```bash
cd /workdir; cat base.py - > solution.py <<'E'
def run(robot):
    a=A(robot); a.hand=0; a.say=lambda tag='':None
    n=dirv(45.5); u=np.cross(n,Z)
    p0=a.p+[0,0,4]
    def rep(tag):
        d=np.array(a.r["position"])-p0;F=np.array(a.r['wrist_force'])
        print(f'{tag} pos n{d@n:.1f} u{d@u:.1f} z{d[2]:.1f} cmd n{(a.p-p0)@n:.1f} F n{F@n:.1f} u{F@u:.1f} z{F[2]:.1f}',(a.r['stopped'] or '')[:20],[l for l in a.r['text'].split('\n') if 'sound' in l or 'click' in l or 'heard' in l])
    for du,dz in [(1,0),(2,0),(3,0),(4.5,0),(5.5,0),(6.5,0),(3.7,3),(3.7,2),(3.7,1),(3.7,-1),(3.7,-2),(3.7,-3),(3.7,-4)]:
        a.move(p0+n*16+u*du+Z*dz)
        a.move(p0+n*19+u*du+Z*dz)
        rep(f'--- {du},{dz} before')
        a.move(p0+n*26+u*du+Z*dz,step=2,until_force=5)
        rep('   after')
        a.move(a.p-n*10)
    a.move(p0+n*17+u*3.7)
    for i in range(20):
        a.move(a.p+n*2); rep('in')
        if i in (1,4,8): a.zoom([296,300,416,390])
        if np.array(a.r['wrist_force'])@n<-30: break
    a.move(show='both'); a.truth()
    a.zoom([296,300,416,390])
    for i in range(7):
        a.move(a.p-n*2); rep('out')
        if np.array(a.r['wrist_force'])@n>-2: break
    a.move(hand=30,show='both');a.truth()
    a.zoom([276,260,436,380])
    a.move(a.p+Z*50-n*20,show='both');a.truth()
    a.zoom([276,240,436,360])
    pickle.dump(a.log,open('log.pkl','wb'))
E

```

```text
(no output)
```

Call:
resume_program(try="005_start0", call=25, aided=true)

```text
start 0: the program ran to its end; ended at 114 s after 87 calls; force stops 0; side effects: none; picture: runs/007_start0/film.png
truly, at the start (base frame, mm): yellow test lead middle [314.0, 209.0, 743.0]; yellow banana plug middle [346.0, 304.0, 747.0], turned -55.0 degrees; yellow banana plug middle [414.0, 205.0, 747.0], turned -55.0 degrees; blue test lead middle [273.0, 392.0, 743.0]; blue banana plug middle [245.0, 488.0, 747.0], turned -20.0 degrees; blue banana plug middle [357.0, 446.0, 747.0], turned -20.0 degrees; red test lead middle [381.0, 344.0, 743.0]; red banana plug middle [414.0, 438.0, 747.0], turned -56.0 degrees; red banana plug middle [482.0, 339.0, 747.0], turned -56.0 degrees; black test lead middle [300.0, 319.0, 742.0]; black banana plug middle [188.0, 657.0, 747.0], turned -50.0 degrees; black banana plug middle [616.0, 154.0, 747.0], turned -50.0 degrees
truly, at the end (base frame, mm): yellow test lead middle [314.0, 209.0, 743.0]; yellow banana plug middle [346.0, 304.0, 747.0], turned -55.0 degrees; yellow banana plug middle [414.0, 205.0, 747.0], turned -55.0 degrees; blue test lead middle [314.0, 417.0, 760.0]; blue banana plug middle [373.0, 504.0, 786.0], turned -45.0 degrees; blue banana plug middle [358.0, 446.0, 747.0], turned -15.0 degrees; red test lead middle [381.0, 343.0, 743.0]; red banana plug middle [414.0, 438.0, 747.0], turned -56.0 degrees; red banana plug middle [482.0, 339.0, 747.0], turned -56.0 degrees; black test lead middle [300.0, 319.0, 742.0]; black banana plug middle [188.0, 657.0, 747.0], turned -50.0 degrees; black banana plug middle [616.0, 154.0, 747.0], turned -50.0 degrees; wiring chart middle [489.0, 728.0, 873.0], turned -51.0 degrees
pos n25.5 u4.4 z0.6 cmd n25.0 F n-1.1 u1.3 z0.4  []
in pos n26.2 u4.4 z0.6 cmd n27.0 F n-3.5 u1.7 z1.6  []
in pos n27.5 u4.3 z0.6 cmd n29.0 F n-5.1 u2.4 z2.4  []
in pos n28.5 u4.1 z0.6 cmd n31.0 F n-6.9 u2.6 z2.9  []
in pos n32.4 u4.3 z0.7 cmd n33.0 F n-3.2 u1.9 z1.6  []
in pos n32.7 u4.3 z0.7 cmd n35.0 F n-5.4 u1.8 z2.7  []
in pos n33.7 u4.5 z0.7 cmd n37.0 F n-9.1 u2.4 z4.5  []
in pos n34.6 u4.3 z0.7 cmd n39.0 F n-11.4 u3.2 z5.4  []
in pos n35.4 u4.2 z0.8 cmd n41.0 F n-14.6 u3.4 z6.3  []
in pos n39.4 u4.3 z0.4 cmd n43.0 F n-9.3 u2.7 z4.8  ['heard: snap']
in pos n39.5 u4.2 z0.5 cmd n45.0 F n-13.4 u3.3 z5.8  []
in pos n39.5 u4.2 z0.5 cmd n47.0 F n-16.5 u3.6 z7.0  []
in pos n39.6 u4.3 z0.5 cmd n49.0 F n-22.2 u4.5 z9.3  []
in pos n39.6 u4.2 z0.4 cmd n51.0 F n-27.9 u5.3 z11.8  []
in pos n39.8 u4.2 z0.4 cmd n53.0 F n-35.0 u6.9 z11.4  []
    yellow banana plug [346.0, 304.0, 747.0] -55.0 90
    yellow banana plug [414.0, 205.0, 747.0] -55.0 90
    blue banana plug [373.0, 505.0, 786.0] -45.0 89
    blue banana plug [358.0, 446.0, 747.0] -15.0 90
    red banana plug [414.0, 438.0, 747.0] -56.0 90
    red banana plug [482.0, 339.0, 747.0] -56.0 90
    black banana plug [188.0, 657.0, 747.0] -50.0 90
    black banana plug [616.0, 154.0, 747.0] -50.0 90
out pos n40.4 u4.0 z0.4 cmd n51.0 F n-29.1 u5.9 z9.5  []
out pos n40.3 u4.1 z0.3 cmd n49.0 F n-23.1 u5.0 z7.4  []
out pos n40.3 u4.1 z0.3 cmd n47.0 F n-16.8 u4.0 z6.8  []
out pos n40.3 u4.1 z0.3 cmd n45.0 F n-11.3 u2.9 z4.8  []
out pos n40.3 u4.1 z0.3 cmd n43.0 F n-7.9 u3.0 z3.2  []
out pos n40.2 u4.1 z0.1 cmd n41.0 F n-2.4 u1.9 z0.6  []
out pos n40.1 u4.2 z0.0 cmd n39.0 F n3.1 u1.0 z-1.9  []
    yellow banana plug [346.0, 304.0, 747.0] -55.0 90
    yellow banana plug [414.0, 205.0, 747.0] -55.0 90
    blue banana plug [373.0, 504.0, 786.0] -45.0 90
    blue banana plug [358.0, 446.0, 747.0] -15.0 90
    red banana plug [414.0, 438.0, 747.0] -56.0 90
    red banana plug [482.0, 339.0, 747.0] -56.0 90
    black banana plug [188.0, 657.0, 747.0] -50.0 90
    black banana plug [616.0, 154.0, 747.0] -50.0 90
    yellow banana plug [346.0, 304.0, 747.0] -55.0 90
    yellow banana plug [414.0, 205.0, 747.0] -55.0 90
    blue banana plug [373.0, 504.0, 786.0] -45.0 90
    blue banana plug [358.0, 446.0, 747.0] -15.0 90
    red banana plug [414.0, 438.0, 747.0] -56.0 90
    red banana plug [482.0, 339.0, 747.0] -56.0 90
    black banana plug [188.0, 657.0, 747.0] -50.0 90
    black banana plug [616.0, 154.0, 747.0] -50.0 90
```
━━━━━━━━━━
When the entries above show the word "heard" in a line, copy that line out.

        print(f'{tag} pos n{d@n:.1f} u{d@u:.1f} z{d[2]:.1f} cmd n{(a.p-p0)@n:.1f} F n{F@n:.1f} u{F@u:.1f} z{F[2]:.1f}',(a.r['stopped'] or '')[:20],[l for l in a.r['text'].split('\n') if 'sound' in l or 'click' in l or 'heard' in l])
in pos n39.4 u4.3 z0.4 cmd n43.0 F n-9.3 u2.7 z4.8  ['heard: snap']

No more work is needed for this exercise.